すぐに戦闘に入ったふたりは前衛をユウリが、後衛をカイと役割分担していたおかげで苦戦したものの三匹ともを倒すことが出来た―――
―――しかし運よく仲間を呼ばれなかったことが、このふたりにとっては幸運としか言いようがない。
ゴブリンは集団で行動していることが多い魔物だ。
外の世界でも群れと化したゴブリンが村や町を襲うことは珍しいことではない。
そんな習性をもつ魔物に遭遇して仲間を呼ばれなかったのは、ゴブリンが人間の女ふたりと侮ったから助かったに他ならない。
「ユウリ、これ回復薬。飲んで」
カイが八雲の置いていった回復薬を一本、ユウリに差し出す。
しかし、ユウリはその回復薬をそっとカイに差し戻した。
「ダメよ、カイ。回復薬は貴重だもの。さっきのゴブリンと戦った時に、もう二本も使ってしまったわ。まだ二日あるもの。このくらいの傷なら、明日にはマシになっているでしょう。心配はいらないわ」
「……ゴメンね……私が『回復』の加護を持っていれば……」
「それは私も一緒よ。さあ、これから夜になる。ここからは交代で休みながら見張りもしないと。何が襲ってくるか分からないから。まずは先にカイが休んでいて。暫くしたら起こして交代してもらうから」
「分かった……でも、無理はしちゃダメだよ」
「分かっているわ」
カイはユウリと同い年ではあるが、しっかり者のユウリがいつもお姉さんのように振る舞いながらカイとは上手くやってきた幼馴染なのだ。
しかし、カイからしてみれば思いつめたユウリが無茶をすることも、また幼馴染であるカイには分かっている。

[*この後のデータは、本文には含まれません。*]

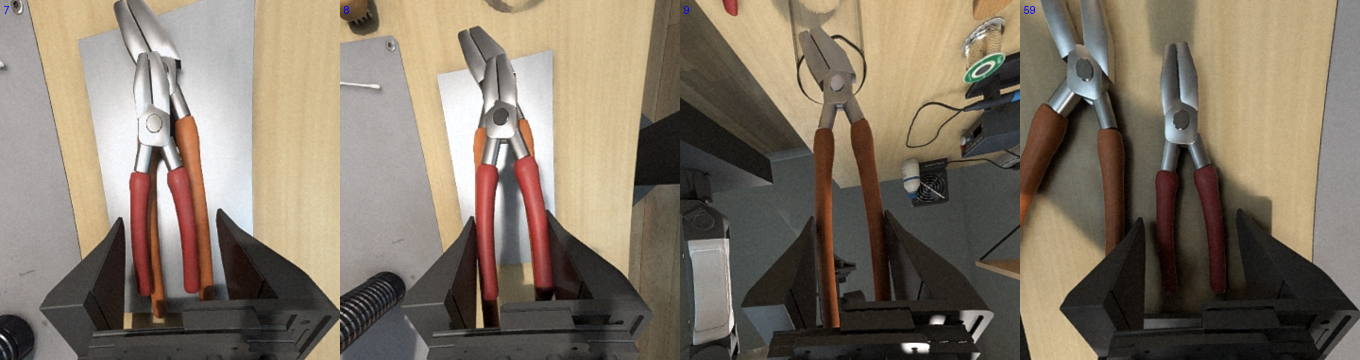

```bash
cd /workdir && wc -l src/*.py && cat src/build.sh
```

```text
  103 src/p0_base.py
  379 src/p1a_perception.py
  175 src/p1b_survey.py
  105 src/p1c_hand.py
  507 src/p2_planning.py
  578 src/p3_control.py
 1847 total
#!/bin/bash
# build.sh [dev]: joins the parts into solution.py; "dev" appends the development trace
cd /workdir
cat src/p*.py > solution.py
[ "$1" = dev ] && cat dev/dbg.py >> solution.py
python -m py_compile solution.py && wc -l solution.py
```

そんな意地っ張りな幼馴染のことを心配しつつも、昼間のゴブリンとの戦いに魔力をかなり使ってしまったカイは床に寝転がるとそのまま眠りに就いていった。
そんなカイを見つめながら微笑むユウリ。
しかし、再び表情を引き締めながら、
「絶対に……生き残ってみせる」
静かにひとり、そう呟くのだった―――
―――同じ頃、黒龍城に戻っている八雲
マキシ、ウェンス、サジェッサにお礼を言われながらも、また今度デートをすることを約束して自室に戻った八雲はテーブルの前のソファーに座って今日のふたりの少女のことを考えていた。
「八雲様。お茶が入りました」
優しい口調で告げてきたのはレオだ。
「ありがとう、レオ。」
礼を言ってレオが用意してくれた紅茶に口をつけた時―――
【御子……聞こえるか?】
―――スコーピオからの『伝心』が入った。
【ああ、聞こえてる。何かあったか?】
【とりあえず、あのふたりは森でゴブリンと戦闘後に小屋に戻った。使った回復薬の瓶に水を入れて】
【そうか……強力な魔物は周囲から排除してくれたか?】
【ああ。それはサジテールが問題無く暗影で射殺してくれているが……ひとつ問題が……】
【どうした?他に何か問題でも―――】
すると外部の音を載せてスコーピオは『伝心』を伝えてくる。
【ああ~♪ 可愛いでしゅねぇ♪ ファンロンは本当にお利口さんだなぁ♡】
【ぎゃぶぅ~♪】
あり得ないほどに蕩けた声を出しているサジテールの声が聞こえてきた。
【おい……なんでそこにファンロンまで連れて行ってるんだ?】
今度はサジテールにも『伝心』を繋げて、何やってくれてんの?という気持ちが伝わるように八雲が告げる。
すると―――
【や、八雲様!?―――い、いやファンロンも、此処で鍛えておくに越したことはないと思ってだな!】
妙に狼狽えたサジテールの声が返ってくる。
【一秒でバレる嘘つくなよ……ノワールに言ってあるのか?】
【勿論だ!ノワール様にもファンロンを誇り高き古代龍へと成長させるために、胎内世界で修行をさせたいとお願いした】
【それで?ノワールは何て言ってたんだ?】
【その意気やよし!新しく生まれた古代龍を誇り高く育てるには丁度良い!と、おっしゃってくれたぞ】
【それで本音は?】
【ファンロンと離れて人間の娘の護衛に駆り出されるなど、堪えられるか!って、いや、今のは違う!違うんだ!!】
【そこまで言っておいて、今更何言っても無理だろ……ハァ……しょうがないなぁ。邪魔だけはさせるなよ?】
【ああっ!分かっているとも!ありがとう、八雲様。ほぉ~ら♪ ファンロンもよかったでちゅねぇ♡】
【きゃるるぅ~♪】
【御子……俺の神経がもちそうにないんだが……】
横でニコニコしながら楽しげにファンロンを撫で撫でするサジテールにスコーピオが溜め息を吐く。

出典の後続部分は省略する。